- Swedish: Dirigenten
- Inspired by: The Conductor from Saint Petersburg by Camilla Grebe; Paul Leander-Engström;
- Directed by: Mikael Håfström; Johan Brisinger; Mårten Klingberg;
- Countries of origin: Sweden; Russia;
- Original languages: Swedish; English; Russian;
- No. of episodes: 8

Production
- Production companies: Black Spark Film & TV

Original release
- Network: CMore
- Release: December 31, 2018

= Moscow Noir =

Television series

Moscow Noir (Dirigenten) is a Swedish-Russian financial thriller television series.
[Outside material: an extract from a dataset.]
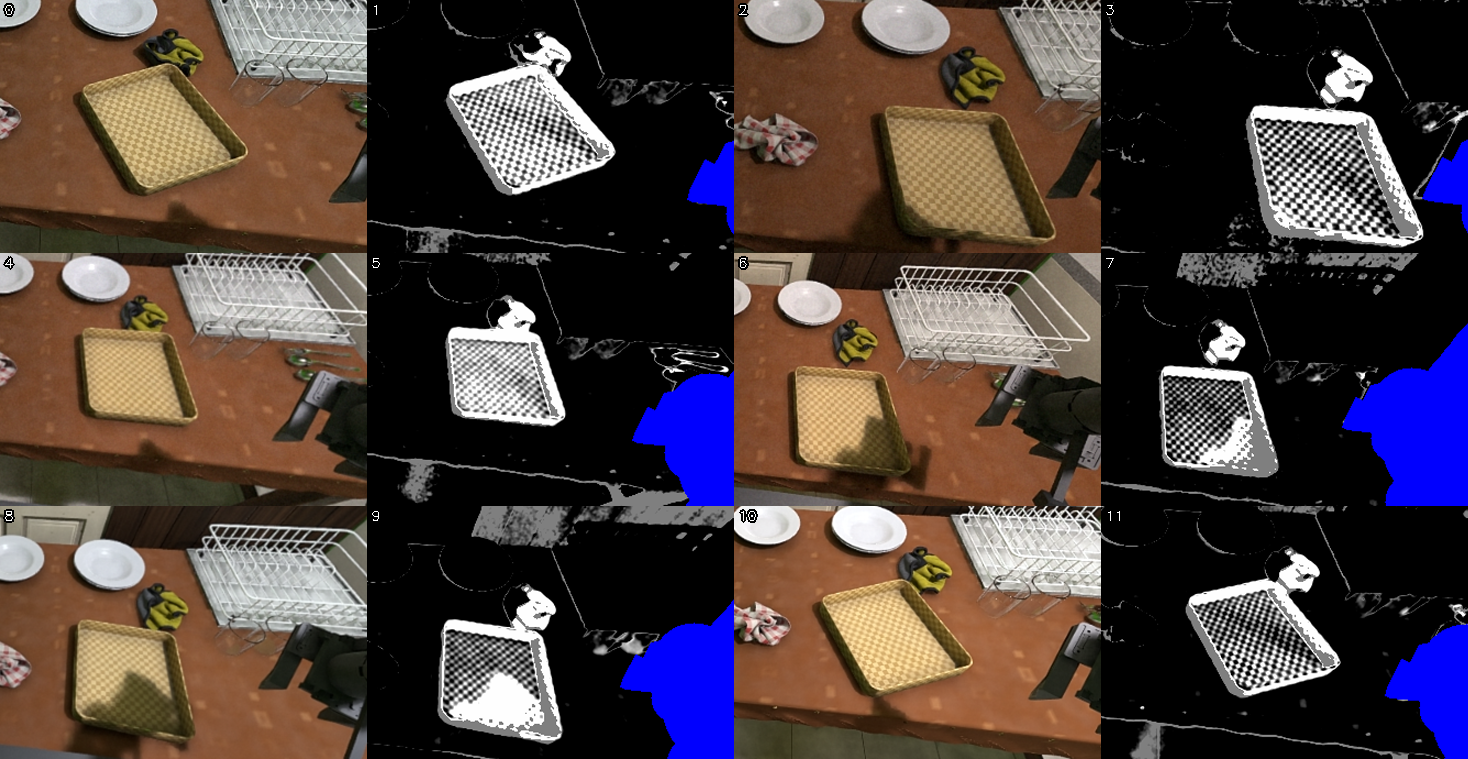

Set in Moscow in 1999, the series focuses on Tom Blixen (Adam Pålsson), a Swedish investment manager who is involved in a shady trade deal with a Russian oil company.

== Cast ==
- Adam Pålsson – Tom Blixen/Johan Berg
- Karolina Gruszka – Olga Ukolova
- Linda Zilliacus – Rebecka Ekholm
- Georg Nikoloff – Dmitri Skurov
- Christopher Wagelin – Fredrik Kastrup
- Brian McCardie – Lord Pendergast
- Juris Zagars – Strelka
- Gediminas Storpirstis – Kruglov

==Episodes==

| No. | Title | Directed by | Written by | Original release date |
|---|---|---|---|---|
| 1 | "Episode 1" | Mikael Håfström | Aleksi Bardy & Mikael Håfström & Piodor Gustafsson | December 31, 2018 |
| 2 | "Episode 2" | Mikael Håfström | Aleksi Bardy & Mikael Håfström & Piodor Gustafsson | December 31, 2018 |
| 3 | "Episode 3" | Mikael Håfström | Mikael Håfström & Piodor Gustafsson & Max Barron | December 31, 2018 |
| 4 | "Episode 4" | Mikael Håfström | Mia Ylönen & Mikael Håfström & Max Barron | December 31, 2018 |
| 5 | "Episode 5" | Johan Brisinger | Mia Ylönen & Piodor Gustafsson & Max Barron | December 31, 2018 |
| 6 | "Episode 6" | Johan Brisinger | Mia Ylönen & Ben Harris & Piodor Gustafsson & Max Barron | December 31, 2018 |
| 7 | "Episode 7" | Mårten Klingberg | Max Barron & Piodor Gustafsson | December 31, 2018 |
| 8 | "Episode 8" | Mårten Klingberg | Max Barron & Piodor Gustafsson | December 31, 2018 |

== Production ==
The series is based on the novel The Conductor from Saint Petersburg by Camilla Grebe and Paul Leander-Engström, adapted by Aleksi Bardy, Mia Ylönen, Max Barron. It was produced by Black Spark Film & TV and the producer was Piodor Gustafsson. The series consisted of eight episodes, four of which were directed by Mikael Håfström.

== Release ==
The series was originally broadcast in Sweden on C More Entertainment and in Poland on Platforma Canal+. In the United Kingdom it was streamed on All4's Walter Presents, where it premiered on 13 September 2020. In Australia it was broadcast on SBS.